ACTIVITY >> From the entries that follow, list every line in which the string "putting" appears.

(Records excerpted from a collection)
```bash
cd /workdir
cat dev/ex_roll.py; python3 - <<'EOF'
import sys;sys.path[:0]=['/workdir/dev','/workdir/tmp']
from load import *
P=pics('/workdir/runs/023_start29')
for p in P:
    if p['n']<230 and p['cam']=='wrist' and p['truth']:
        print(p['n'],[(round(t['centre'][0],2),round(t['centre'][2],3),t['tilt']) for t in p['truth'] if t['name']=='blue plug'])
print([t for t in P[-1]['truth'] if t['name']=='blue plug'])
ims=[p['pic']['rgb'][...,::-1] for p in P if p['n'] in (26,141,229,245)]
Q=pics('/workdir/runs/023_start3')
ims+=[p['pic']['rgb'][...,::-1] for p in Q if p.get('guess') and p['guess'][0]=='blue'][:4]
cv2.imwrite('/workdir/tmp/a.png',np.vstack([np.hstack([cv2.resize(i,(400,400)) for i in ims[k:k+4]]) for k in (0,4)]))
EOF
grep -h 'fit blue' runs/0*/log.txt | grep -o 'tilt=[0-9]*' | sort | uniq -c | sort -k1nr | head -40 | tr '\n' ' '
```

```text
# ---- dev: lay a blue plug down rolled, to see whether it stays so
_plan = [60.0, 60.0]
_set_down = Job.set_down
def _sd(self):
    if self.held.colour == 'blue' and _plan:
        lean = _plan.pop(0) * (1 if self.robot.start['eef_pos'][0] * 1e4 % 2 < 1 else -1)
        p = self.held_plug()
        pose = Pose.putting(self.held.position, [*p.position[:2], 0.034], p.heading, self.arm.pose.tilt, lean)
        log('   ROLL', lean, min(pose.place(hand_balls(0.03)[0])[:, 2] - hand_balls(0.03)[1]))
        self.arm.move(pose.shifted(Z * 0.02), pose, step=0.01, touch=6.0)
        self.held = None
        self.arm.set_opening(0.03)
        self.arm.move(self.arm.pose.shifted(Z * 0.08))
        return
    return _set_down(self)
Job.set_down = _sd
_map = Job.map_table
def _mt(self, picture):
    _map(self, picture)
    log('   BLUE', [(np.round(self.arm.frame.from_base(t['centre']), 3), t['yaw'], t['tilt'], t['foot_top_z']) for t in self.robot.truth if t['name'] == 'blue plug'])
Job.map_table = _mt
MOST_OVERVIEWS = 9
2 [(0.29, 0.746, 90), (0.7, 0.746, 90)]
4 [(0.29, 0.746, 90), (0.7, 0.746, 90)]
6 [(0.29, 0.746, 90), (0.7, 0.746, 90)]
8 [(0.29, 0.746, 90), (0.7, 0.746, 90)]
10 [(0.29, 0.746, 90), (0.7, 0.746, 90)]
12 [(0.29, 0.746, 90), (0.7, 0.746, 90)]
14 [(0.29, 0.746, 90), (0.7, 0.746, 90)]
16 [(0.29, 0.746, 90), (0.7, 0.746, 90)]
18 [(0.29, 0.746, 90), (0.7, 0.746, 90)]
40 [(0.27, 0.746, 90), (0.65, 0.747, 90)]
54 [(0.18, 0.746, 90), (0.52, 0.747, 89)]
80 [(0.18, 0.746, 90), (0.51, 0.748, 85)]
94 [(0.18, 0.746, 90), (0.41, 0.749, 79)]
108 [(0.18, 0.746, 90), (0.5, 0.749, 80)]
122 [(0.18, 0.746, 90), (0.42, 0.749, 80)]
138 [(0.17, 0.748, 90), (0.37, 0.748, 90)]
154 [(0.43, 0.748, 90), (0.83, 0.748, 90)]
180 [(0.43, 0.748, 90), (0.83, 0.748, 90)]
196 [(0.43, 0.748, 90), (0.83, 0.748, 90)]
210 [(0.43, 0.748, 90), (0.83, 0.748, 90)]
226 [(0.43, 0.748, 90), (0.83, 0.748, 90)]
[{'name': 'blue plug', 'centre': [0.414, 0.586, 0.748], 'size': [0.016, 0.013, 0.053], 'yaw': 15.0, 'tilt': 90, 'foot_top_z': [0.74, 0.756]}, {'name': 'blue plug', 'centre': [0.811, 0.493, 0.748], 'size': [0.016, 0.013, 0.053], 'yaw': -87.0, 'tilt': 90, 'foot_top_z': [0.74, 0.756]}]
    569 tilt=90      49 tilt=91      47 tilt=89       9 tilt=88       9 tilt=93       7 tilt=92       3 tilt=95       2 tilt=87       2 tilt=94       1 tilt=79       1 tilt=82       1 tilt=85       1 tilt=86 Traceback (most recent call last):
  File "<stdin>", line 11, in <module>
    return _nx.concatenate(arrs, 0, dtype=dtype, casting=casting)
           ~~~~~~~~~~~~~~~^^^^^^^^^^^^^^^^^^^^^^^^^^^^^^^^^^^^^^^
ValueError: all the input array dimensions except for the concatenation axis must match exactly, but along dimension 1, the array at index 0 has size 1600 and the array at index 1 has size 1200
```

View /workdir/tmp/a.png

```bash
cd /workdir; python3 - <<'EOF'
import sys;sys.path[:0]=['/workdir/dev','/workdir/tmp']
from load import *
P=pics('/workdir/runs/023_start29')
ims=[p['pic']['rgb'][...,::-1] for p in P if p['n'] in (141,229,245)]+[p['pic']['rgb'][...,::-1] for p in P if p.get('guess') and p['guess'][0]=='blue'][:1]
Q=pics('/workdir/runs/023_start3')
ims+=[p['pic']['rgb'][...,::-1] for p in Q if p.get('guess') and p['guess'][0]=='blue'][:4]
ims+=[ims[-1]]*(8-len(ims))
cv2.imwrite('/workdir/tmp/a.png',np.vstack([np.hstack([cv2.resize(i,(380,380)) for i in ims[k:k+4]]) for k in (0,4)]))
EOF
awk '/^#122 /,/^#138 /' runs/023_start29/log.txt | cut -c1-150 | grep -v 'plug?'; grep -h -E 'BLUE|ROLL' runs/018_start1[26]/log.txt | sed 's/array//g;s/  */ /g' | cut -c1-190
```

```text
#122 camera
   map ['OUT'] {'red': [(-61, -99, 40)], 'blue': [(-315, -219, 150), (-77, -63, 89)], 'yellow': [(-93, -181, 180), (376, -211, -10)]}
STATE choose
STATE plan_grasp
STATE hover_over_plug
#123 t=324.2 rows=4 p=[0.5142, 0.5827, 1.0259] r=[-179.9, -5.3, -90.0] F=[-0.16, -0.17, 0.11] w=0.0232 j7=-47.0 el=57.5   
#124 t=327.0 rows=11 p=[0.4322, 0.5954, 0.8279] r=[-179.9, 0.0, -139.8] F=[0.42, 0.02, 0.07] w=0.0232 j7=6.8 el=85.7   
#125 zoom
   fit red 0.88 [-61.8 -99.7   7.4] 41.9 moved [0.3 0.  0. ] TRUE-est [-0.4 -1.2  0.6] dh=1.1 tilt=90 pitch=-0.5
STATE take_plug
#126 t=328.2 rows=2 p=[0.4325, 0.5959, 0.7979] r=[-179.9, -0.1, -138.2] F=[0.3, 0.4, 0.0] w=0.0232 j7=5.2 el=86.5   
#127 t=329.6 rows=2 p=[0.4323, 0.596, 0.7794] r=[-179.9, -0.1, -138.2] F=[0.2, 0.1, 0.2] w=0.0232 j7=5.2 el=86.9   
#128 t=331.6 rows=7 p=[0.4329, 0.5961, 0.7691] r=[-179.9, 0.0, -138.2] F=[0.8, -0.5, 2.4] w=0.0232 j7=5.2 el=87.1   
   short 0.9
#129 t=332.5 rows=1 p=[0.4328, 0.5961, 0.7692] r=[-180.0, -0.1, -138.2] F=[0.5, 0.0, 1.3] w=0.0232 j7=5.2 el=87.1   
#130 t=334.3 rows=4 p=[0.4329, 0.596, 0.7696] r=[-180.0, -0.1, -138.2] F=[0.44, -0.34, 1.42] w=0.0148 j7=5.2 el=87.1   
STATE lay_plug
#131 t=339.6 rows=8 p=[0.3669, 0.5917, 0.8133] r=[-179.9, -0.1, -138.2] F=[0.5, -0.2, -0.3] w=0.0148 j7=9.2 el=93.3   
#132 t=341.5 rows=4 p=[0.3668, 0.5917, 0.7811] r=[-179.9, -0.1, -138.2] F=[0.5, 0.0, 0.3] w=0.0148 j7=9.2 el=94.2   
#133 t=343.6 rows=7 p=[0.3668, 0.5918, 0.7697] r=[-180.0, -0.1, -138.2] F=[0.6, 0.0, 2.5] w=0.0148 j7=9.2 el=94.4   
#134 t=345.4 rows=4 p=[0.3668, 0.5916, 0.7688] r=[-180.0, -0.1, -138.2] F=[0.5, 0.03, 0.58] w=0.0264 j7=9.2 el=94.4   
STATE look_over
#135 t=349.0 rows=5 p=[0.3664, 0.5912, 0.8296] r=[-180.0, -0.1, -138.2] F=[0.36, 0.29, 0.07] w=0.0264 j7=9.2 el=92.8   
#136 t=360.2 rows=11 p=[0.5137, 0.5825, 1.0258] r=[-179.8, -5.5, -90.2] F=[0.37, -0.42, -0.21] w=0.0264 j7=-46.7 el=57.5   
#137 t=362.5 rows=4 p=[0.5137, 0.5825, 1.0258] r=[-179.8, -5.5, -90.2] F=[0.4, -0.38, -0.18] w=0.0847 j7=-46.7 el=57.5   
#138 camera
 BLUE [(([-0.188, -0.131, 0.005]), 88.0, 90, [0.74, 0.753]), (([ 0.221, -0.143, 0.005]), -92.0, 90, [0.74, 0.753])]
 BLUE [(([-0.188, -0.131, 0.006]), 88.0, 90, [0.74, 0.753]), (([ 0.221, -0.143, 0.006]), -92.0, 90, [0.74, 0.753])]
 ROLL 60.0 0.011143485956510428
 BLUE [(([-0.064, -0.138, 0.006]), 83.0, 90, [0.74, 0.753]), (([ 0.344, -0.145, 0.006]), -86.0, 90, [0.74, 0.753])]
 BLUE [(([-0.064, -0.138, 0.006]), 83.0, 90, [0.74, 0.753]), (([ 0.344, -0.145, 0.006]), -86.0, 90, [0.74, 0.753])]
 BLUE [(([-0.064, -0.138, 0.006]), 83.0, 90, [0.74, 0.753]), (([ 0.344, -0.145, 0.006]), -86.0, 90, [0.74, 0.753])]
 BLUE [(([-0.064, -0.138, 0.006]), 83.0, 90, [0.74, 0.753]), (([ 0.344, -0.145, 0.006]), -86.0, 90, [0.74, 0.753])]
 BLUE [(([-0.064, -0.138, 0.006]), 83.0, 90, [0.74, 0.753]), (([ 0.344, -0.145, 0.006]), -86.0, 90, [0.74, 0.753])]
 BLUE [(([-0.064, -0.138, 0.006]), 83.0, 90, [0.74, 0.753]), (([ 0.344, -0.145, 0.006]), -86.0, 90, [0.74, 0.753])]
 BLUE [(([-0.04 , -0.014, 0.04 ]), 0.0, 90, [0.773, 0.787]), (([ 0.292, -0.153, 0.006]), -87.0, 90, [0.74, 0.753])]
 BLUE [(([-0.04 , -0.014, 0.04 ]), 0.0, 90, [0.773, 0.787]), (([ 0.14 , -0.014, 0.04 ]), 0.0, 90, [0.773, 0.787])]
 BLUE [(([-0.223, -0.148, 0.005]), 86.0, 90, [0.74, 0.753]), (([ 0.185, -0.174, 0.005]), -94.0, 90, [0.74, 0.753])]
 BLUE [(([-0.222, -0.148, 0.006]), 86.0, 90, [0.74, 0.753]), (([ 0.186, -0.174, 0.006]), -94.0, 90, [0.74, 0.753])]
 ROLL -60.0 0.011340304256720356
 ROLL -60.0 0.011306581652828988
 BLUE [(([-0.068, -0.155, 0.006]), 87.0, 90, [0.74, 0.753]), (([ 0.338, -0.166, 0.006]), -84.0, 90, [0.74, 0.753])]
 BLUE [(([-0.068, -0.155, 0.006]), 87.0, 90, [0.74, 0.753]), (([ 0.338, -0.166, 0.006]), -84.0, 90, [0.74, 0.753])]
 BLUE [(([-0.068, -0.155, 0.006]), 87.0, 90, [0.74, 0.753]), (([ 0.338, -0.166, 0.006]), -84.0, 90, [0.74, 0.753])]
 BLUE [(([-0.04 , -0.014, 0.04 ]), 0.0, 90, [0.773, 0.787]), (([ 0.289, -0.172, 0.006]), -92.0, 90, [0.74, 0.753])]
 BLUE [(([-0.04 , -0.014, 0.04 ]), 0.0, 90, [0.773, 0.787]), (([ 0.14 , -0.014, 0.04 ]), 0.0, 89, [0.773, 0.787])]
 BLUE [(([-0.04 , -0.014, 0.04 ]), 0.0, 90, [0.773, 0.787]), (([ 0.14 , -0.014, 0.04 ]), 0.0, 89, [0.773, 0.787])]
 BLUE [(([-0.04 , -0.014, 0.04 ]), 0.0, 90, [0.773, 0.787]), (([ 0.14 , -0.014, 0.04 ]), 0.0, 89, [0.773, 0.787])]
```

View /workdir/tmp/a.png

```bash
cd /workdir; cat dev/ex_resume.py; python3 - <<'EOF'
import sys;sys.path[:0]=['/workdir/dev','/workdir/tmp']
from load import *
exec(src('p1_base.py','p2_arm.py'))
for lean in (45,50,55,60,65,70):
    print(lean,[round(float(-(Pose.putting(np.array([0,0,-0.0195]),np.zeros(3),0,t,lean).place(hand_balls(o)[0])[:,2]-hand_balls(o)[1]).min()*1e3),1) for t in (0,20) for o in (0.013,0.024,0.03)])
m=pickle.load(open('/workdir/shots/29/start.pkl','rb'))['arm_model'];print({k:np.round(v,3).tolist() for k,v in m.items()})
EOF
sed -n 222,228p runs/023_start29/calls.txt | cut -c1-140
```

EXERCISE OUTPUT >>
        pose = Pose.putting(self.held.position, [*p.position[:2], 0.034], p.heading, self.arm.pose.tilt, lean)
    print(lean,[round(float(-(Pose.putting(np.array([0,0,-0.0195]),np.zeros(3),0,t,lean).place(hand_balls(o)[0])[:,2]-hand_balls(o)[1]).min()*1e3),1) for t in (0,20) for o in (0.013,0.024,0.03)])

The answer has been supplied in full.